Çocukluk ne güzeldir değil mi? Çocuk kalmak istekleri sonsuz, sorunları basit. Hepimiz ama iyi ama kötü çabucak akıp giden çocukluğumuzu hep bir özlem duymuşuzdur. Arada bir yerlerde hep keşke çocuk kalsaydım demişizdir.

Çocuğumuz olduğunda onunla çocuk olmak mı ona örnek olmak mı daha çok istedik? Galiba ona örnek olmak, karşısında daha sağlam bir anne-baba olma fikri daha ön planda oldu. Çünkü büyümüş ve bir çocuğun örnek alacağı, taklit edeceği biri konumunda kendimizi bulmuştuk.

Şimdi ciddi olmalı, kararlı ve kuralcı olmalı, hataları cezalandırmalı ki tekrar yapılmasın, hep katı olmalıydık. Anne veya baba olduğumuz da her zaman bir telaşlanma durumunda acaba doğru anne-baba olabilecek, iyi bir yönlendirme, doğru bir eğitim ve öğretim verebilecek miyim kaygısındayız. Hepimiz büyürken mutlaka bir takım aile içi kurallarımız olmuştur.
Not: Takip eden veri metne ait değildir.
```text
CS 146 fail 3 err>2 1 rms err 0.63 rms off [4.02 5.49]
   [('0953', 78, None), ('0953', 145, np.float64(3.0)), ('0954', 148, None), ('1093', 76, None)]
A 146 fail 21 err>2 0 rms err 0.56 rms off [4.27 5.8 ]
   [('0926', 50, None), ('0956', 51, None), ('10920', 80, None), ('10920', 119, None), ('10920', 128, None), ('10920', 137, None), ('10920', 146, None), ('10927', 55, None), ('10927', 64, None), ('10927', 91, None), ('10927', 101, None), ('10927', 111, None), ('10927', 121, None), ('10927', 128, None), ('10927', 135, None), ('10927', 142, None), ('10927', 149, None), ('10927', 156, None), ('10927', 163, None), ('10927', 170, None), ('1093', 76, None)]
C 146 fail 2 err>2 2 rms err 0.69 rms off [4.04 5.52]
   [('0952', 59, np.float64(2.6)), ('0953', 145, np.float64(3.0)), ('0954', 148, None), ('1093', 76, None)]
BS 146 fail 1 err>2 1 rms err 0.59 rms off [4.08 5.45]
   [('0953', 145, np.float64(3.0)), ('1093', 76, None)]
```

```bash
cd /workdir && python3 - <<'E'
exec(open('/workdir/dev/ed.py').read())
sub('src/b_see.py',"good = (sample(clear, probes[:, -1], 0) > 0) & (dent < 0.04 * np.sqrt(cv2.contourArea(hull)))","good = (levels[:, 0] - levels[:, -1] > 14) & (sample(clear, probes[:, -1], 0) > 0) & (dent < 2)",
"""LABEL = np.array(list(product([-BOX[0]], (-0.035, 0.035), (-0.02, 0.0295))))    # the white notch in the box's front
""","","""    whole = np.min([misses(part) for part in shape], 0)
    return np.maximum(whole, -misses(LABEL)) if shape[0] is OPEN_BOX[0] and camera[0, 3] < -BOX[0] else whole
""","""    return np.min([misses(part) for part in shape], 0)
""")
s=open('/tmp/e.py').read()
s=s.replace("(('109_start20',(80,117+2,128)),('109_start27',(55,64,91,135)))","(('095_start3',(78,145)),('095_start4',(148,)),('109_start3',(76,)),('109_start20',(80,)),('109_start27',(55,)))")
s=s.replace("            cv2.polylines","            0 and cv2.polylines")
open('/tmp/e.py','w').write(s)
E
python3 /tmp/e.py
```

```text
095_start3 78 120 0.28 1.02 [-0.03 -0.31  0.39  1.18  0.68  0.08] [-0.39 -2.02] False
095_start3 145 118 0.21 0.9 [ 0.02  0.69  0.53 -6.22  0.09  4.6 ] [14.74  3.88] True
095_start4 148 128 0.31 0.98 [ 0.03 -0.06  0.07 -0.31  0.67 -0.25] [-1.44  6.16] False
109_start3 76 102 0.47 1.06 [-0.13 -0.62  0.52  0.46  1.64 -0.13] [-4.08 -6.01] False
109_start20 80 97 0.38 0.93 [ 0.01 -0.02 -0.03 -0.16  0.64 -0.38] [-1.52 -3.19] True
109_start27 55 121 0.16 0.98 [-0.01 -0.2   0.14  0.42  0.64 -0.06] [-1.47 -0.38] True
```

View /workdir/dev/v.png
• Akşam eve erken gelinecek;
• Dersler erkenden bitecek;
• Sabah oda toplanmadan odadan çıkılmayacak;
• Kahvaltı bitecek;

İşte bunun gibi bir sürü kural daha sayabilirim size. Tabi ki bunlar düzenli yaşam için gerekli ancak bir çocuk için baskıcı olmadan da bu kurallar uygulatılamaz mı? Biz böyle büyüdük diye aynı uygulama devam etmeli mi?

Gerçekten olması gereken bu mu? Hem bir yanımızı çocuk bırakıp hem de anne-baba olamaz mıyız? Bir yerler de bir takım kurallar mı var anne-babaların uyması gereken? Hem hala çocuk duygularımızı canlı tutup hem de o duygulara şu anda sahip çocuğumuzla onunda hissettikleri ni hissederek örnek olabiliriz. Her zaman çocuklarımız için en iyisini yaptığımızı bilmelerini isteriz. Peki, biz onları anlaya biliyor muyuz? Çocuklarımıza örnek birer anne-baba olurken onların çocukluklarını anlayabiliyor muyuz? Bence hem çocuk kalıp hem de örnek olunabilir. Ne dersiniz sizde de hala bir küçük siz var mı?